今の狭山の口ぶりからすると、この星を滅ぼすためにも、狭山は積極的に人類の文明の進歩を後押ししてきたようだった。時には自ら、発明家たちに助言を与えて。
しかし狭山は、先ほどはこうも言っていたはずだ。「この星の文明は、この星の人間たちの手で育てていかなければならない。外部の者があまり口出しするべきではない」と。人間へ教育を授ける際、あまり人間の歴史に深入りしないよう配慮する姿勢まで見せていた。この食い違いは何なのか。
(途中で『そんな悠長にしてはいられない』って心変わりした? いや、そんな単純な話じゃない気がするな。そもそも狭山さんはさっき、全て滅ぼしたいくらい怨んでいるこの星を『全部ひっくるめて愛してる』とも言ってたよな? なんだこれ、異常だぞ?)

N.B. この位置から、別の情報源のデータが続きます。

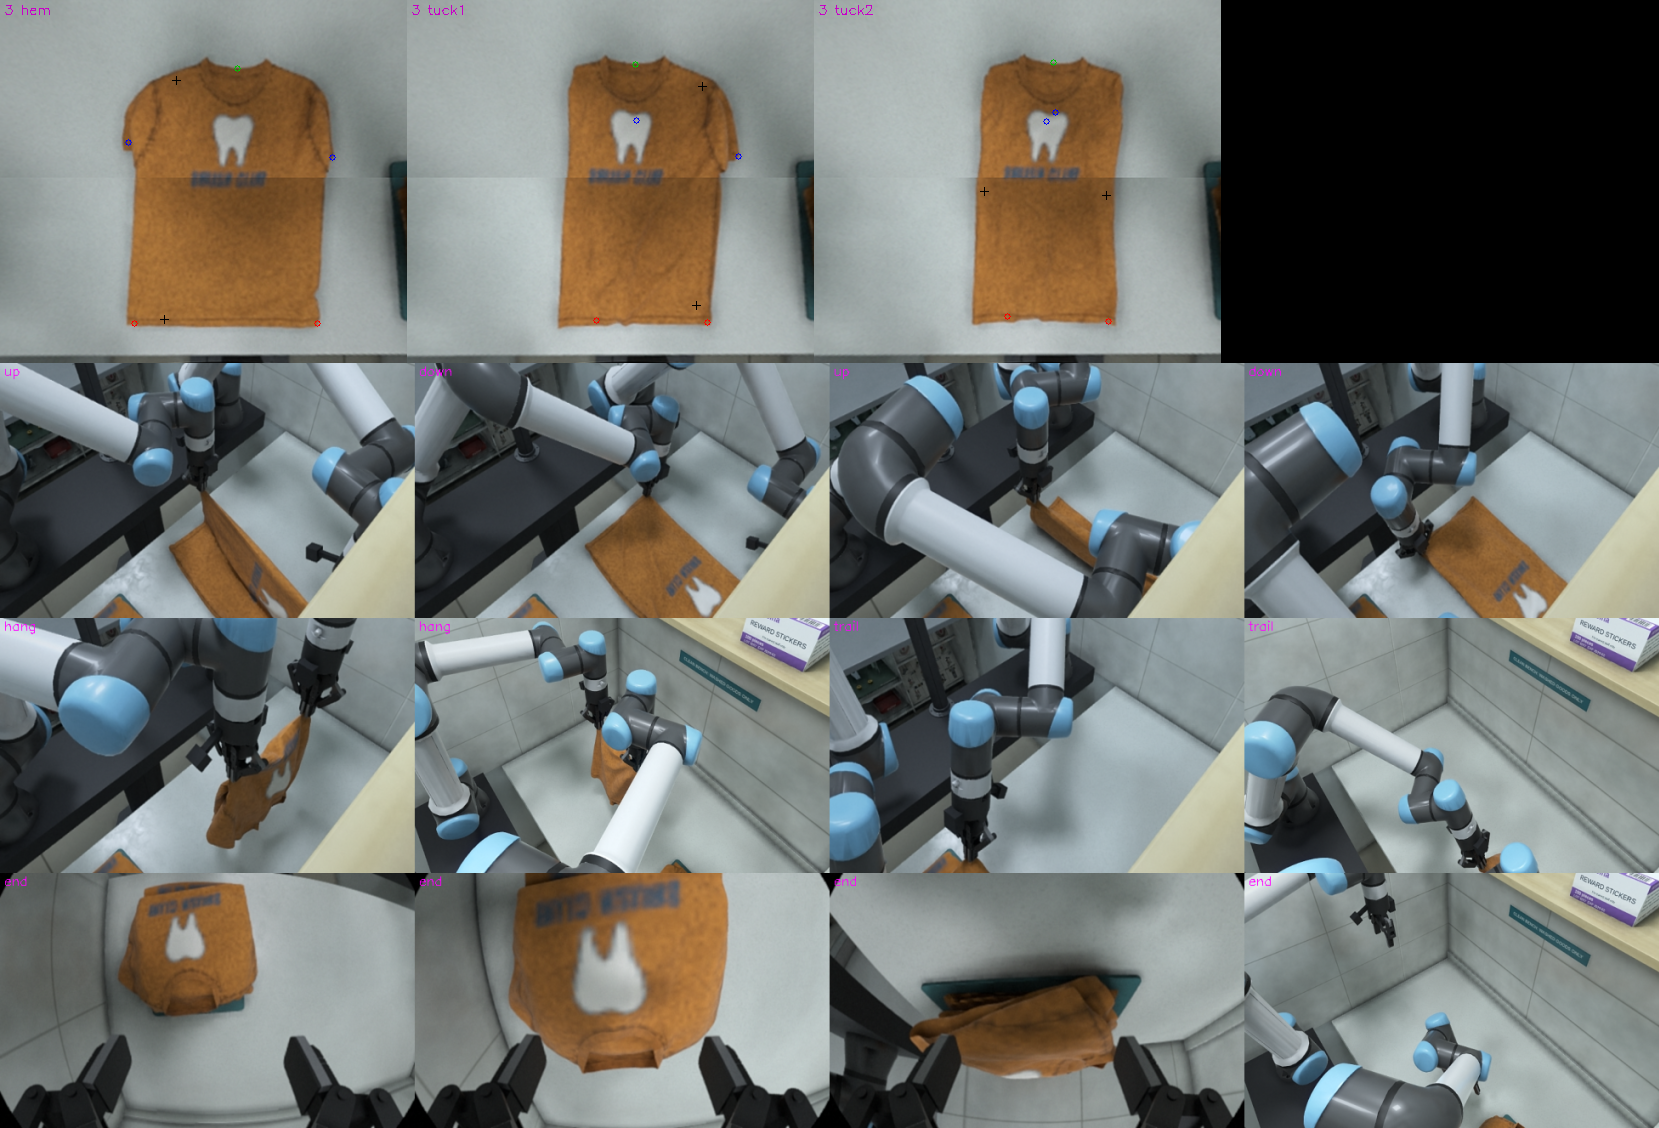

これはどういうことなのだろうか。まるで狭山が二人いるかのようだ。この地球を愛し、我が子の成長を見守るように生きてきた狭山。そして、この地球を憎み、あらゆる手段を講じて一刻も早くこの星を滅ぼそうとした狭山。彼の中に、明確に食い違う二つの思想が内包されている。
再び灰色の光。
今度の時代は現代のようだ。
そしてこの場所は、どこかの街の上空。
(この街は……十字市だ)
そこは、日向が暮らしていた街だった。
そして狭山が、日向が見ている目の前で、『太陽の牙』を地上へと落とした。
「そして現在。自分は、自分が見た予知夢に従って、『太陽の牙』を一人の少年に預けてみることにした。彼ならきっと、自分の悲願を果たしてくれる。彼ならきっと、星を滅ぼしてくれる。そう信じたんだ」
狭山がそう言い終わると同時に、再び灰色の光が日向の視界を塗り潰す。
しかし、今度の光はひときわ強い。
恐らく、この記憶の終了を告げる光だ。